Пустой утренний автобус, я сел на заднее сиденье. Вообще-то маршрут проходит мимо вокзала, и от остановки придется идти еще минут десять. Дождь не прекращался, но я специально выбрал этот автобус – все равно до прихода поезда еще час. Кондуктор протянула мне билет. 421224. Почти счастливый. Кто-то передо мной купил счастливый билетик. Я немножко опоздал? Или воспринимать близость счастья, как сигнал к решительным действиям? Свернул большим и указательным пальцем этот небольшой листочек бумажки в трубочку и бросил в нагрудный карман куртки. В нем лежало что-то… Ах, да. Письмо для той девушки. Надо будет заняться ее поисками – вдруг это и есть мое счастье? А ведь когда-то я так думал и о Саше. Между нами остались удивительно нежные отношения. Настолько нежные, что в них не было места такому сильному и жестокому чувству как любовь.

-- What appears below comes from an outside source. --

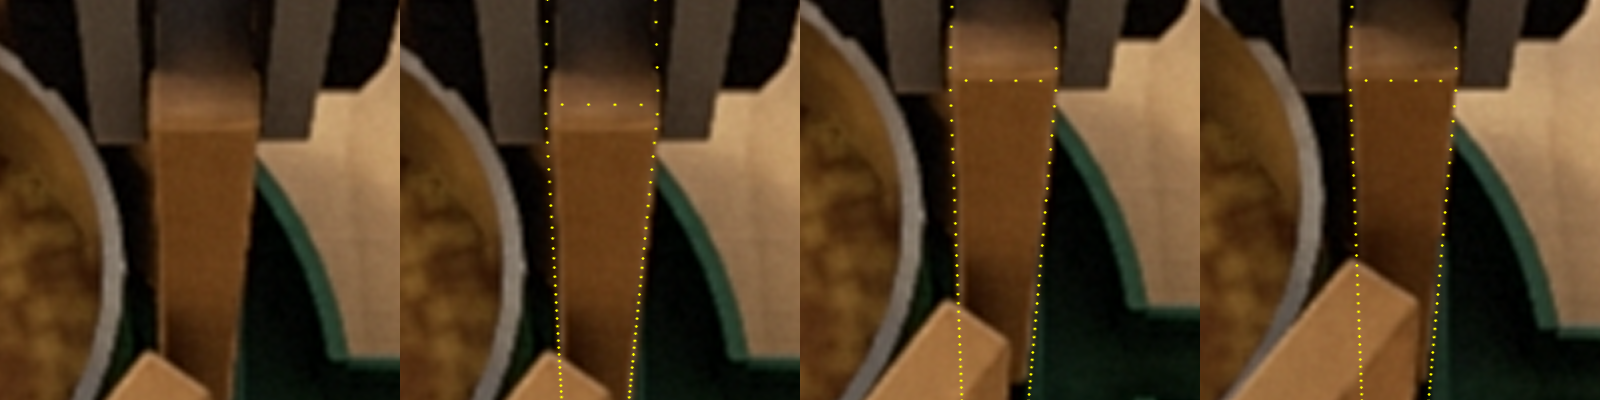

По стеклам автобуса бежали ручейки дождевой воды. Они прорезали налет пыли, и город, если смотреть на него сквозь эти водяные полосы казался ярче и размытее одновременно. Скоро я покажу этот город Саше так, как несколько лет назад она мне показала свой город. Я приехал туда учиться и на втором курсе влюбился без памяти. В невысокую, веселую девушку-первокурсницу, которая к такой любви не была готова. Три безумных месяца, пока я, наконец, не понял, что это – моя первая настоящая любовь, и по закону жанра она должна быть несчастливой. Срисовывая книжные сюжеты, я решил, что для нее будет лучше, если я перестану ухаживать и приставать с подарками и предложениями проводить домой. Тогда у меня еще было достаточно силы воли, чтобы следовать своему решению. Она, кажется, действительно обрадовалась тому, что я перестал звонить и «случайным» образом оказываться в тех же местах, что и она. Проходили недели, месяцы, годы. Мы практически не пересекались. У меня появилось много новых увлечений и знакомых, но всякий раз, когда я видел её, что-то обрывалось внутри и хотелось стоять под водосточными трубами и кричать. Это чувство было незыблемым и, как мне казалось, вечным. Иногда, поддаваясь модному понятию «депрессия», я запирался дома с полным холодильником пива, читал, ел и спал. Но всякий раз вспоминал, что в жизни у меня есть настоящая любовь – стало быть, я нормальный человек. Это выручало в трудные минуты поисков себя. Потом я познакомился с Сашей.